2. Significant changes in the IO: Protection for new and bridging financing and other transactions in connection with the restructuring
Restructuring measures are to be facilitated by the fact that new financings, bridging financings and other transactions in connection with the restructuring are as far as possible protected from being challenged if insolvency proceedings are opened at a later date. New financings that are contained in a confirmed restructuring plan and bridging financings that have been approved by the court cannot be challenged as a disadvantageous legal transaction due to overindebtedness according to Section 31 (1) no.3 IO.
Furthermore, a catalog of protected transactions is provided, which should be protected against avoidance if they are appropriate and immediately necessary for the negotiation of a restructuring plan and have been carried out after the enforcement suspension has been granted (e.g. payment of fees and costs for the use of professional advice in close connection with the Restructuring or the payment of employee wages for work already done). The protection against avoidance applies only if the plan has been confirmed by the court or if such transactions have been approved by the court.
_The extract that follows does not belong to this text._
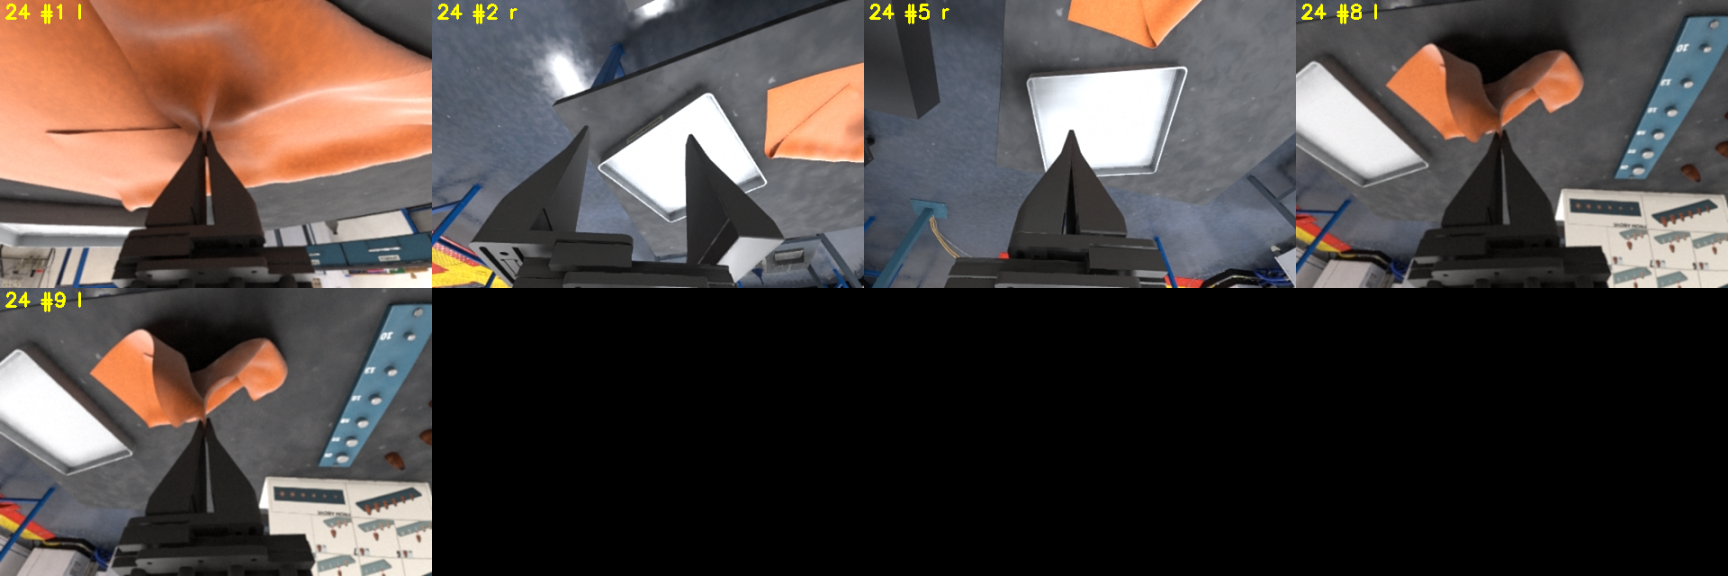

Furthermore, the draft stipulates that avoidance periods are to be calculated from the day the insolvency proceedings are opened to be extended by the duration of an insolvency or overindebtedness existing during the restructuring process. This is to prevent abuse by postponing the insolvency proceedings and the associated expiration of the deadline.
B. Innovations for the discharge of natural persons
Due to the ongoing corona pandemic and the associated economic effects, the draft law provides that honest consumers are given the opportunity to pay off their debts after three years. This is to apply for a limited period of time for the next five years. In addition to the current five-year skimming procedure, a shortened skimming procedure (repayment plan) is to be introduced.